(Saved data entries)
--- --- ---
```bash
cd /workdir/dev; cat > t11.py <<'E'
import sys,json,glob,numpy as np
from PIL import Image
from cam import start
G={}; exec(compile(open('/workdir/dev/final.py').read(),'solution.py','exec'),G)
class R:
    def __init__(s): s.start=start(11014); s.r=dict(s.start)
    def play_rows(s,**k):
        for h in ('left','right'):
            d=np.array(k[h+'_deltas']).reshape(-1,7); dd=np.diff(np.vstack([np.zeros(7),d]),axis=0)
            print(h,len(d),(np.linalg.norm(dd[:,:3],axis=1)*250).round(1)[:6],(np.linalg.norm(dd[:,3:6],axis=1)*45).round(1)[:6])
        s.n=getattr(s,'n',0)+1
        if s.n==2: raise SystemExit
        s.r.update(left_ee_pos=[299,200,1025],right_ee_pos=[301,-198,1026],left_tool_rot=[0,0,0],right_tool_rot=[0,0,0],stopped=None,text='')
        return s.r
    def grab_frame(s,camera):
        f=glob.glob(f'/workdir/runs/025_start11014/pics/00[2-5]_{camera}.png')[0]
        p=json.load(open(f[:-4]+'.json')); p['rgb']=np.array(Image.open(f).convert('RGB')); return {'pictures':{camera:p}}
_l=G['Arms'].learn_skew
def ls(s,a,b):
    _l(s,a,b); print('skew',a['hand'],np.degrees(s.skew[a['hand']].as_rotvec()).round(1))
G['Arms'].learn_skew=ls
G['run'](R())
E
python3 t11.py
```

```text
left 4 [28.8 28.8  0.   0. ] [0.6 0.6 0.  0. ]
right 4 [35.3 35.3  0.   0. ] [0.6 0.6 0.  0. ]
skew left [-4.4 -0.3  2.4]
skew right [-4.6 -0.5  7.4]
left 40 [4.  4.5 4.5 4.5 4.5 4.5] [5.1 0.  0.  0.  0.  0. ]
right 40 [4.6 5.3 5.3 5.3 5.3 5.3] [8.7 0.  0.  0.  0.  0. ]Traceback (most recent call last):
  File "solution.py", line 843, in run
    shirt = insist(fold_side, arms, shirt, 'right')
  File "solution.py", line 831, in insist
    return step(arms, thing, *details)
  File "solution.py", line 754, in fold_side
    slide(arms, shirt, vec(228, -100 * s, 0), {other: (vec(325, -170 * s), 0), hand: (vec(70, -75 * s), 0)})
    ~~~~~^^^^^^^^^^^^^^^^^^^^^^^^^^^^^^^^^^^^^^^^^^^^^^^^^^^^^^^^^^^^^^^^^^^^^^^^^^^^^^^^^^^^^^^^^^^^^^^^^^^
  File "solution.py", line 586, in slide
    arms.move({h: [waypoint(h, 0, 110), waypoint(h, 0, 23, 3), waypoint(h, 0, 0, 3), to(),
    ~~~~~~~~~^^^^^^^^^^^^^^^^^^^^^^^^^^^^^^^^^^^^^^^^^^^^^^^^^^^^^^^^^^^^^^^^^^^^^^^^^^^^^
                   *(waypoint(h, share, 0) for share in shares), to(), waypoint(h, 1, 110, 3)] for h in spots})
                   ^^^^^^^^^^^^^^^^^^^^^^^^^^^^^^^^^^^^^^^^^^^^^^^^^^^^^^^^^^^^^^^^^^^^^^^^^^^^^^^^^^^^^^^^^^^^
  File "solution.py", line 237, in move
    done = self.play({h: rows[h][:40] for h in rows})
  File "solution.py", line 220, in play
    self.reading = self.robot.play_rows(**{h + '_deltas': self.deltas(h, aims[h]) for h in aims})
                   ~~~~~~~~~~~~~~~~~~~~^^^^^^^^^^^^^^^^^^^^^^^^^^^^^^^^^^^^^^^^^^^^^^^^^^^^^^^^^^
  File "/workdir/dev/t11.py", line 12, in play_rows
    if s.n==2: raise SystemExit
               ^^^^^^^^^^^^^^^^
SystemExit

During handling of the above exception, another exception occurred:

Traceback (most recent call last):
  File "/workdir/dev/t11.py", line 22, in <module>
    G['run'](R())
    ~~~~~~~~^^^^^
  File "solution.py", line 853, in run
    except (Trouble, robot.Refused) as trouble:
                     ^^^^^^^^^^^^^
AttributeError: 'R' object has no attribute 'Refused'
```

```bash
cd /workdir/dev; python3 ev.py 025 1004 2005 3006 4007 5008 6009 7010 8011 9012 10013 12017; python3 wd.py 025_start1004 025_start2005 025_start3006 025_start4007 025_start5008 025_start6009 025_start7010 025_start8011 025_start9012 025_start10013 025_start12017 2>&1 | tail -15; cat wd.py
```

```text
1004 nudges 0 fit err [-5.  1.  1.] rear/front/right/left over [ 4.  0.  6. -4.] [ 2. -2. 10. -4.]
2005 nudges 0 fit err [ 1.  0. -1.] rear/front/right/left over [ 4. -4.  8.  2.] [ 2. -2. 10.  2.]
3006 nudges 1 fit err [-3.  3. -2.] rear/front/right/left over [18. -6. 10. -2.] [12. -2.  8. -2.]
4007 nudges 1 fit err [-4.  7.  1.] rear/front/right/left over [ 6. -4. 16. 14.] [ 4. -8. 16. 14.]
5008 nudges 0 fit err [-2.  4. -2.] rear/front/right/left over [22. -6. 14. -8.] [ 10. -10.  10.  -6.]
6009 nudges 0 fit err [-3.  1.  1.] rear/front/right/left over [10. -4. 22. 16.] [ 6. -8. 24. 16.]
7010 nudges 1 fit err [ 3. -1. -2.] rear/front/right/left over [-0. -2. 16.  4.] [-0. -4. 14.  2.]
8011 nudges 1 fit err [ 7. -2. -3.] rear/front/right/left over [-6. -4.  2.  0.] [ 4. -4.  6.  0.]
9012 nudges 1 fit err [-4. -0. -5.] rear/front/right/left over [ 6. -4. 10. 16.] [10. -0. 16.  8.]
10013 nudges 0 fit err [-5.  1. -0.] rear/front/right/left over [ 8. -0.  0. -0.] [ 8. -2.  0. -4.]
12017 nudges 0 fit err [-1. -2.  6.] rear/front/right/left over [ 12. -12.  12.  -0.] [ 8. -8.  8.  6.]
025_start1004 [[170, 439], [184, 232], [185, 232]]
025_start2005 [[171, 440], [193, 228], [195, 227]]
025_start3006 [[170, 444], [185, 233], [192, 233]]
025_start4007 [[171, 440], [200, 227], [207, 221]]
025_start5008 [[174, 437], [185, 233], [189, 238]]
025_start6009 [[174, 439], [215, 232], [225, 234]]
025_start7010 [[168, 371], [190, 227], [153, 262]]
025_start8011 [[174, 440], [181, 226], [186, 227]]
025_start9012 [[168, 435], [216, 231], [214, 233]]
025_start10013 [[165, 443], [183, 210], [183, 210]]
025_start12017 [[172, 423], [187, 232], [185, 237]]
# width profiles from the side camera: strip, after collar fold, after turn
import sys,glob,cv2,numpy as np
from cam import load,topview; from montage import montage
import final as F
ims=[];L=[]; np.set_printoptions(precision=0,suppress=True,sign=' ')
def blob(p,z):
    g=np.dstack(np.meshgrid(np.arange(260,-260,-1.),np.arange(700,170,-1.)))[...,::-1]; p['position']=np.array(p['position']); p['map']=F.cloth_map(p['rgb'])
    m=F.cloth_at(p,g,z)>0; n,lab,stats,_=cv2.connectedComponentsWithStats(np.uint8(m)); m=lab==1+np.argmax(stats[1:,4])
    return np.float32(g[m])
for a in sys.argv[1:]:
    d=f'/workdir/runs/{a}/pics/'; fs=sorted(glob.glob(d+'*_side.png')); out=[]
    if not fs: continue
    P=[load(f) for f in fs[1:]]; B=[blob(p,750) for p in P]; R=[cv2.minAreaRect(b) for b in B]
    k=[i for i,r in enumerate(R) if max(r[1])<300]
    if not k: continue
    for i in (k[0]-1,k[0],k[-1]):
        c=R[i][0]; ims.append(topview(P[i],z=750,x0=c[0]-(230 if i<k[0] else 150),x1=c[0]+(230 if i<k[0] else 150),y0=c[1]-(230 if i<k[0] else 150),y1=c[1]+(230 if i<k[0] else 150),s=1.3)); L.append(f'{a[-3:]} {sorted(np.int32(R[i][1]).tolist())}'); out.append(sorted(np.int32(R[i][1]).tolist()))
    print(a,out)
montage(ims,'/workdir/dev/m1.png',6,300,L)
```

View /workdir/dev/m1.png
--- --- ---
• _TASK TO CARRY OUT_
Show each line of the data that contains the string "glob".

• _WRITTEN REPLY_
import sys,json,glob,numpy as np
        f=glob.glob(f'/workdir/runs/025_start11014/pics/00[2-5]_{camera}.png')[0]
import sys,glob,cv2,numpy as np
    d=f'/workdir/runs/{a}/pics/'; fs=sorted(glob.glob(d+'*_side.png')); out=[]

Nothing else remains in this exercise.